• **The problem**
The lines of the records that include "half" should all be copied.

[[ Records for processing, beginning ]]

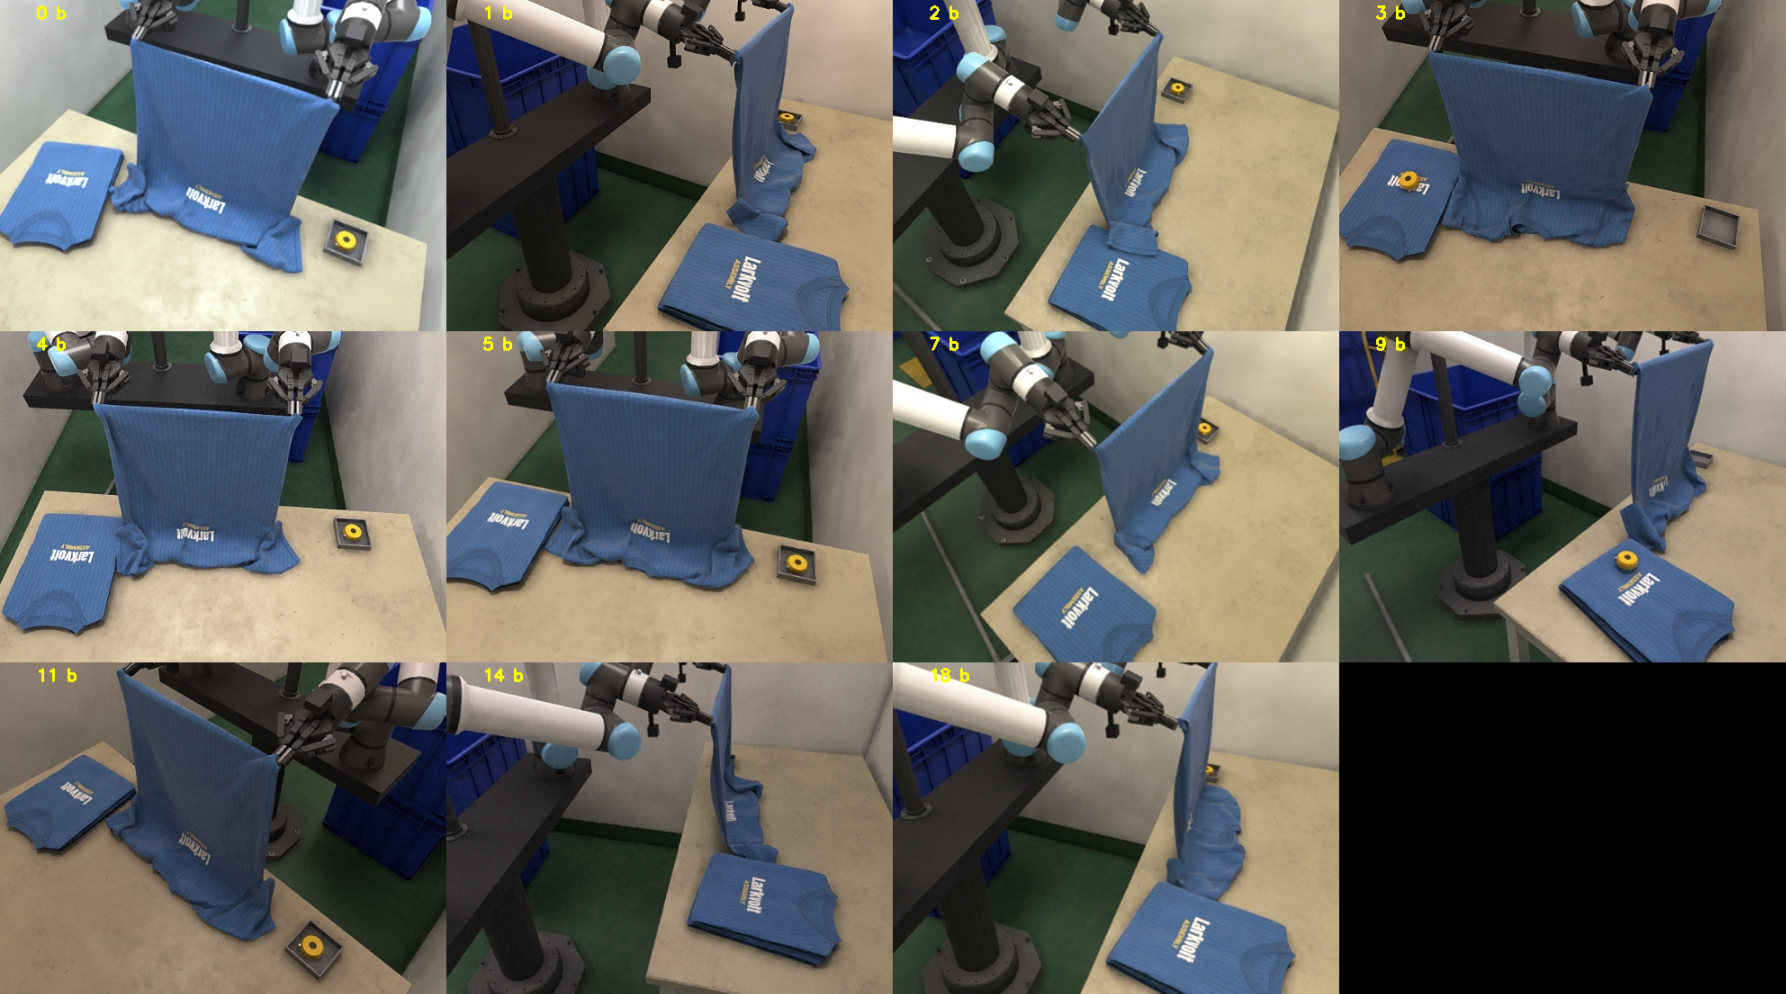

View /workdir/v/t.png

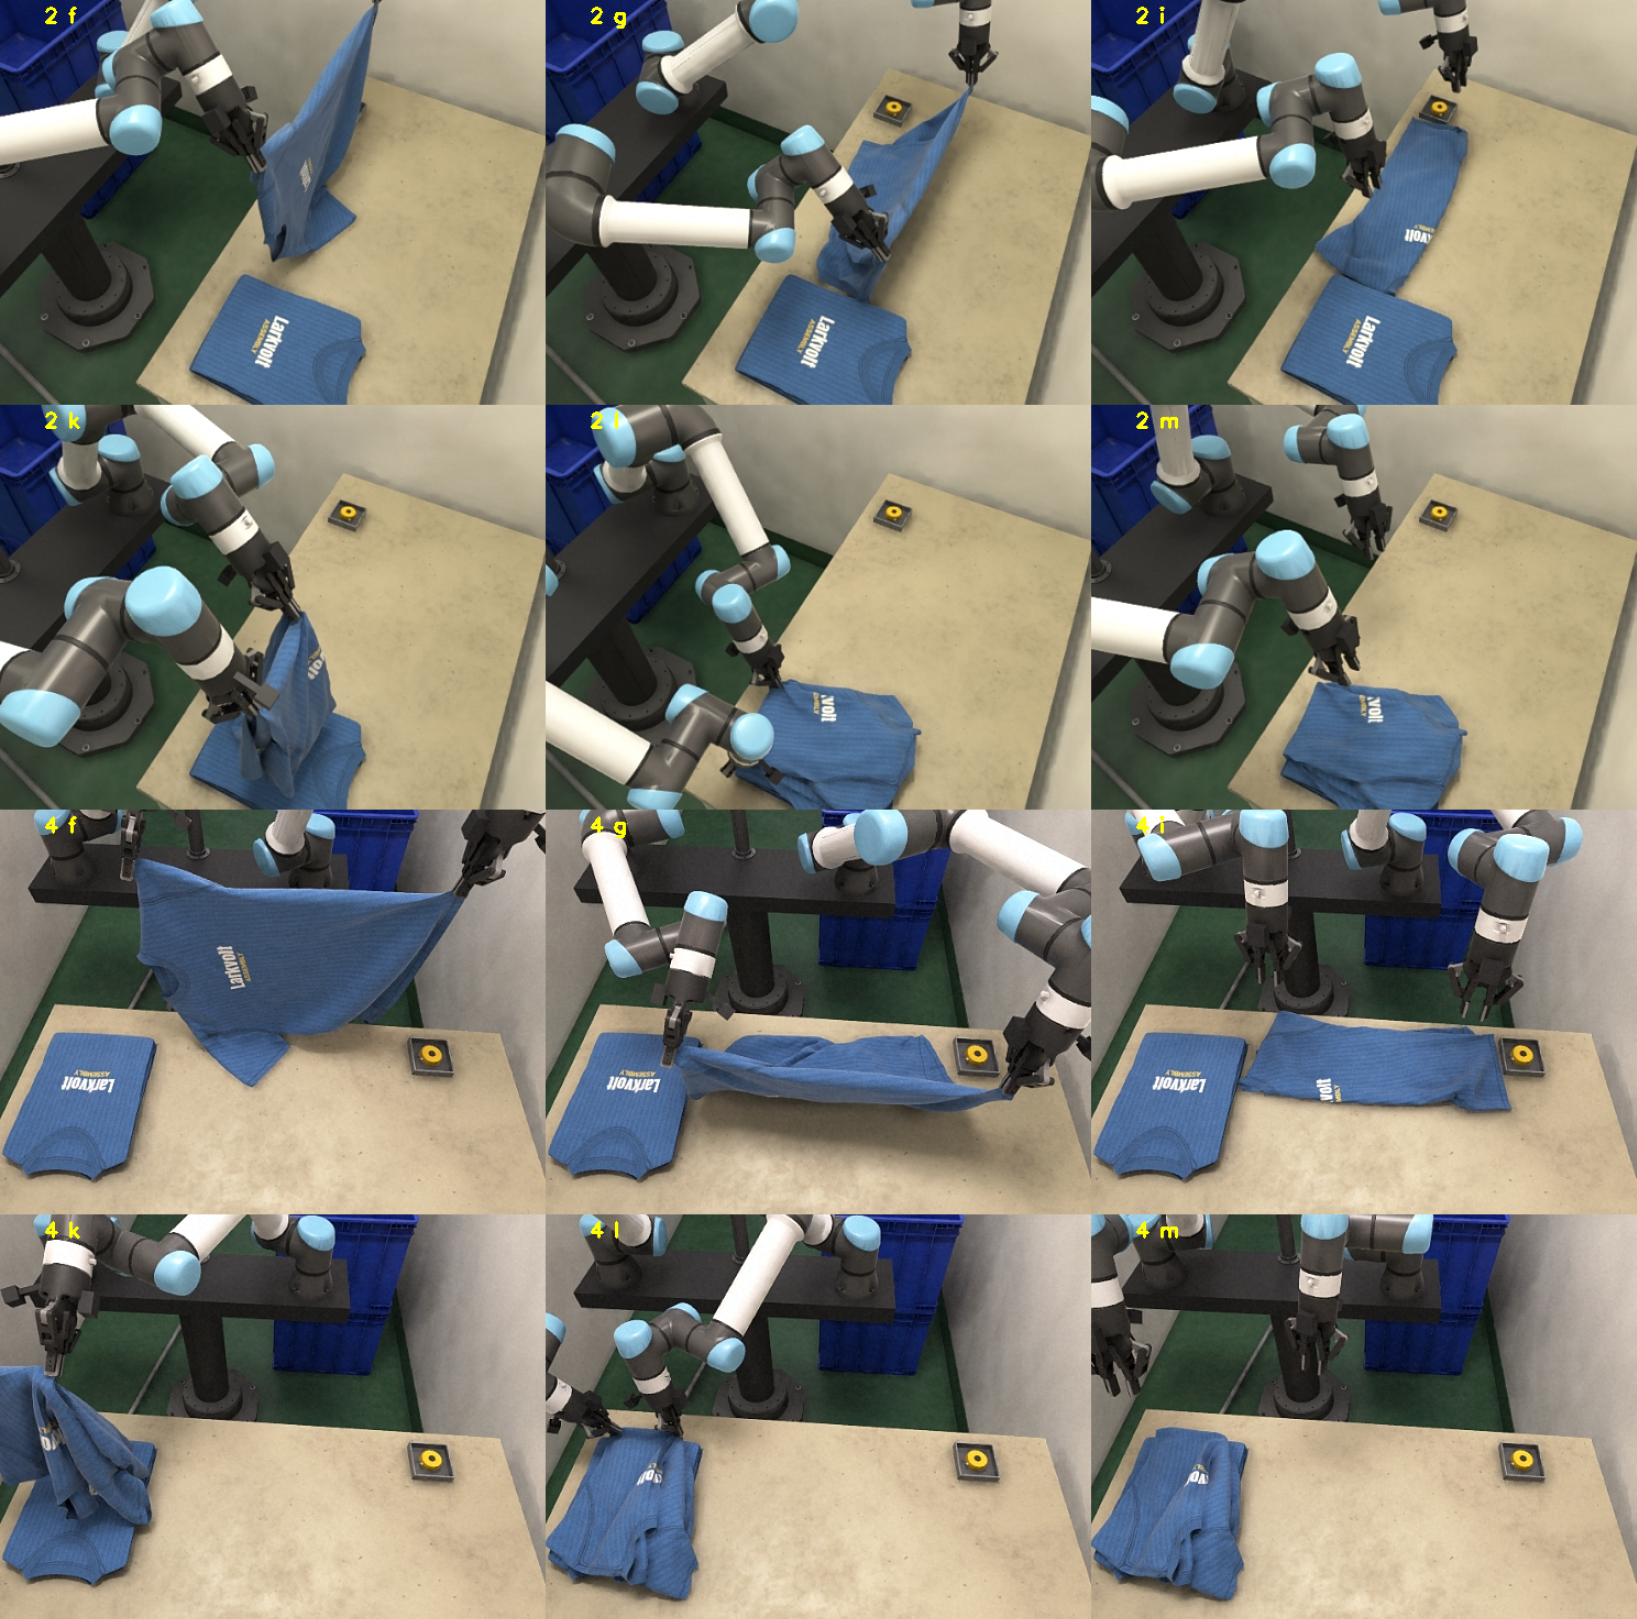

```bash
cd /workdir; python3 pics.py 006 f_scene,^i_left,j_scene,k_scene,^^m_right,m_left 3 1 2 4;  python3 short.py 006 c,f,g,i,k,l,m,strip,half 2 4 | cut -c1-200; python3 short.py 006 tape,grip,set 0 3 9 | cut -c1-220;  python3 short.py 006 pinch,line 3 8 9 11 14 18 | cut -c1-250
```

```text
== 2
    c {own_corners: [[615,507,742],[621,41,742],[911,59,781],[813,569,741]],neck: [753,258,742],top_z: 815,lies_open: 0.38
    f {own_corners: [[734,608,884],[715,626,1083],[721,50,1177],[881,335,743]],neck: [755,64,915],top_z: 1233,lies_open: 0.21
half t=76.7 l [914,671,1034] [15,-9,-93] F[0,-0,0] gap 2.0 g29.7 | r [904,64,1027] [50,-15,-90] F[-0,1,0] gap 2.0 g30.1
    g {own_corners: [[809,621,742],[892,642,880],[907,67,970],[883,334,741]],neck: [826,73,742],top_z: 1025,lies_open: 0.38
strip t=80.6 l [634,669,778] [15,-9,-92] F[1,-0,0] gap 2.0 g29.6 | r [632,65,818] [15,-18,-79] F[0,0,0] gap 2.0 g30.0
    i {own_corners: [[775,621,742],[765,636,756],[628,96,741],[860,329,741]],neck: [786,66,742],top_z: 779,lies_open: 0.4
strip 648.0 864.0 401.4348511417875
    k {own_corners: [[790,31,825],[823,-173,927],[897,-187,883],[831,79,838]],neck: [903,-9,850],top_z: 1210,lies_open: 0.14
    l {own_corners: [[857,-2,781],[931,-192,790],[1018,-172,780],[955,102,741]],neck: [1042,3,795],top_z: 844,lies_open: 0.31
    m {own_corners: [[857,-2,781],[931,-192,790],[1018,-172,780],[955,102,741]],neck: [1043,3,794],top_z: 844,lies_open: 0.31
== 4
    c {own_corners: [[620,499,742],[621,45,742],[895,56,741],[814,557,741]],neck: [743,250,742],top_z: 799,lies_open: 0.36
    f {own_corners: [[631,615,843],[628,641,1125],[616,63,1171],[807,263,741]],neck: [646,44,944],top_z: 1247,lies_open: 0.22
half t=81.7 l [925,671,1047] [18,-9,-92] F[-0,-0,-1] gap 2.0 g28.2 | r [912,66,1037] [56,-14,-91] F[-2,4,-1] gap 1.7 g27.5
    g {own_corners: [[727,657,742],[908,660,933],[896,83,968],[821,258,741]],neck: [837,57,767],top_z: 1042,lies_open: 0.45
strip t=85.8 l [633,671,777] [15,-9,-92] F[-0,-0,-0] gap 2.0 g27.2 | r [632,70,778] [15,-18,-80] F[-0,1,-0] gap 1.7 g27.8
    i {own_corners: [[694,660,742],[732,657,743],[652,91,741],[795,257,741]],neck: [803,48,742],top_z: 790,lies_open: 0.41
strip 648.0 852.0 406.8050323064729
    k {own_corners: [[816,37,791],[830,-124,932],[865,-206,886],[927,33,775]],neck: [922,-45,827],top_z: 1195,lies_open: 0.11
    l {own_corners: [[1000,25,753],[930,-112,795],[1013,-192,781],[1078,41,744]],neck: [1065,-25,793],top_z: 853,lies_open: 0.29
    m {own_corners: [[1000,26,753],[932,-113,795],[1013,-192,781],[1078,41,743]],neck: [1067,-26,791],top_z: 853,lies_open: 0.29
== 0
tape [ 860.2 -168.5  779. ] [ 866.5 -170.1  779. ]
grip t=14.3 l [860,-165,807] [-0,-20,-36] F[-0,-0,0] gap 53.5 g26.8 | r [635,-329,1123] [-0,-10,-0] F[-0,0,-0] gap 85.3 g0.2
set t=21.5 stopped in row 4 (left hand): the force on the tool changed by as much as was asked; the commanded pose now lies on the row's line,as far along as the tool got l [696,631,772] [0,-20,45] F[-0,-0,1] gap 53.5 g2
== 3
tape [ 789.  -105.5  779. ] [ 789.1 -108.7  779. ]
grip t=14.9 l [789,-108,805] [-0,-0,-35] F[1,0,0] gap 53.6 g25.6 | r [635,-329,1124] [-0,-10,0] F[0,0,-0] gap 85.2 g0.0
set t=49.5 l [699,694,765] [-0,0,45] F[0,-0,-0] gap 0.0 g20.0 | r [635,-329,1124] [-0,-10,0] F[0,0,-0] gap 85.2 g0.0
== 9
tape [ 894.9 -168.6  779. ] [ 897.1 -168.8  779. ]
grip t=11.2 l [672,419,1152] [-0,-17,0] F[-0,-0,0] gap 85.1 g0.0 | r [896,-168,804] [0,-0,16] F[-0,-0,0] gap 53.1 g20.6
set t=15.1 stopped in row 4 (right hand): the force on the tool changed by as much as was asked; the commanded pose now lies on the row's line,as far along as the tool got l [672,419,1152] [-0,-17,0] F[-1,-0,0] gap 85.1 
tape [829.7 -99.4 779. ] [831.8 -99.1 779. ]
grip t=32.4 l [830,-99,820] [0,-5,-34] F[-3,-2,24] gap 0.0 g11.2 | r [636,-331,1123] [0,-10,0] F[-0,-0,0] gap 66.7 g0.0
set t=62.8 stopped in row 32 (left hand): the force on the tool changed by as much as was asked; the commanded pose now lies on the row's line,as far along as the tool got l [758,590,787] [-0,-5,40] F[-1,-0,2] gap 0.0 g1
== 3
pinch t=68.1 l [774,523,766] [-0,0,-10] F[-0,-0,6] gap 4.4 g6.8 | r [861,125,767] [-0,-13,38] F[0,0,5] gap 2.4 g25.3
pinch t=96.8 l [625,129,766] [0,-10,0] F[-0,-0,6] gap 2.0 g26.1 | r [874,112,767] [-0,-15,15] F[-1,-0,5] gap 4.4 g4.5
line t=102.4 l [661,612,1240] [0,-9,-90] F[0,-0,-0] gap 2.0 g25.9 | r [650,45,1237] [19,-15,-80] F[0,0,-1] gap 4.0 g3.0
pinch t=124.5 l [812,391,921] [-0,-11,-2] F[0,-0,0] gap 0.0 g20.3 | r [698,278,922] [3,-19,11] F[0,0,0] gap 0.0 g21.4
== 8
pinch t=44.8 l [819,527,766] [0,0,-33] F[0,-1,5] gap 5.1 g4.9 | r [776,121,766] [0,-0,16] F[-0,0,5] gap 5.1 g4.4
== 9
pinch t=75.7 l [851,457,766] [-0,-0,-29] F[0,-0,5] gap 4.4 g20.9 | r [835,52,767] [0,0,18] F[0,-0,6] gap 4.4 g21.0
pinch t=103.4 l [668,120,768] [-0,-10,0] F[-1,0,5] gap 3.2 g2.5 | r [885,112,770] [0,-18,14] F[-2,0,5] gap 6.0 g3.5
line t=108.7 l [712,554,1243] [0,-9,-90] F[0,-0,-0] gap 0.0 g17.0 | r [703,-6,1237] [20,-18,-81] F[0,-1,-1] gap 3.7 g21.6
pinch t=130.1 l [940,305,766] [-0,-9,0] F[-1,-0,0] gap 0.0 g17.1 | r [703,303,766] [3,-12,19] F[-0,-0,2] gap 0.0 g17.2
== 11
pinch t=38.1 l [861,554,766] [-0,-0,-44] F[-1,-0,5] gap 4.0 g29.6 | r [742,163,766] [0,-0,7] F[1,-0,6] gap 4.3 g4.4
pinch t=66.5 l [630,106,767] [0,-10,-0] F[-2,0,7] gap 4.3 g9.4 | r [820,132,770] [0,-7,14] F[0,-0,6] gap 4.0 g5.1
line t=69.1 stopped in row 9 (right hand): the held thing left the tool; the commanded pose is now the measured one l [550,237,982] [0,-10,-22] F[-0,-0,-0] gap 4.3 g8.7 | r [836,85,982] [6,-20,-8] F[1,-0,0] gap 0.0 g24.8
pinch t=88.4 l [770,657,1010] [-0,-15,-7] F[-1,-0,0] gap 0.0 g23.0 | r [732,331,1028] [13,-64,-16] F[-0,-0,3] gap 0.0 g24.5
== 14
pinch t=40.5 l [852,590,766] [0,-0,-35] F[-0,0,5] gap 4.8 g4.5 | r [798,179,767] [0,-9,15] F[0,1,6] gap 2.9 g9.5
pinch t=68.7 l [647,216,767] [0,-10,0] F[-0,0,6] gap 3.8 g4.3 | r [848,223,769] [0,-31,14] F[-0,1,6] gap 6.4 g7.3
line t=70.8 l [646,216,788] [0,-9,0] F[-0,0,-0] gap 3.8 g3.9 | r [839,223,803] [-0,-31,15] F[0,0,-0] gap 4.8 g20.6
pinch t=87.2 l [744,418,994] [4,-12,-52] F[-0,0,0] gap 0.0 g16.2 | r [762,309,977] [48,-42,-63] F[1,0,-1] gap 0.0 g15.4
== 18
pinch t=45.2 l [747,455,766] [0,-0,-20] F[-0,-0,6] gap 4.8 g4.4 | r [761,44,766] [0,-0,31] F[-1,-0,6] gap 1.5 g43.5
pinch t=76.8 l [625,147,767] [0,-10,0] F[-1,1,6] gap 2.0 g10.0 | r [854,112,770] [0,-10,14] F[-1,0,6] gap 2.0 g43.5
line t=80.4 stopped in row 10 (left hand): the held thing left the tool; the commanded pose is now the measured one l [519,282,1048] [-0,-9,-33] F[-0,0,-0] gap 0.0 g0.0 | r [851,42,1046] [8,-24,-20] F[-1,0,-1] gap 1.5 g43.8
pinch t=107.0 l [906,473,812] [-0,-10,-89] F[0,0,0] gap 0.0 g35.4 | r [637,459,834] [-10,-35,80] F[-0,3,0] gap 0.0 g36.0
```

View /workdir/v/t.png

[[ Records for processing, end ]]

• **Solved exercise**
cd /workdir; python3 pics.py 006 f_scene,^i_left,j_scene,k_scene,^^m_right,m_left 3 1 2 4;  python3 short.py 006 c,f,g,i,k,l,m,strip,half 2 4 | cut -c1-200; python3 short.py 006 tape,grip,set 0 3 9 | cut -c1-220;  python3 short.py 006 pinch,line 3 8 9 11 14 18 | cut -c1-250
half t=76.7 l [914,671,1034] [15,-9,-93] F[0,-0,0] gap 2.0 g29.7 | r [904,64,1027] [50,-15,-90] F[-0,1,0] gap 2.0 g30.1
half t=81.7 l [925,671,1047] [18,-9,-92] F[-0,-0,-1] gap 2.0 g28.2 | r [912,66,1037] [56,-14,-91] F[-2,4,-1] gap 1.7 g27.5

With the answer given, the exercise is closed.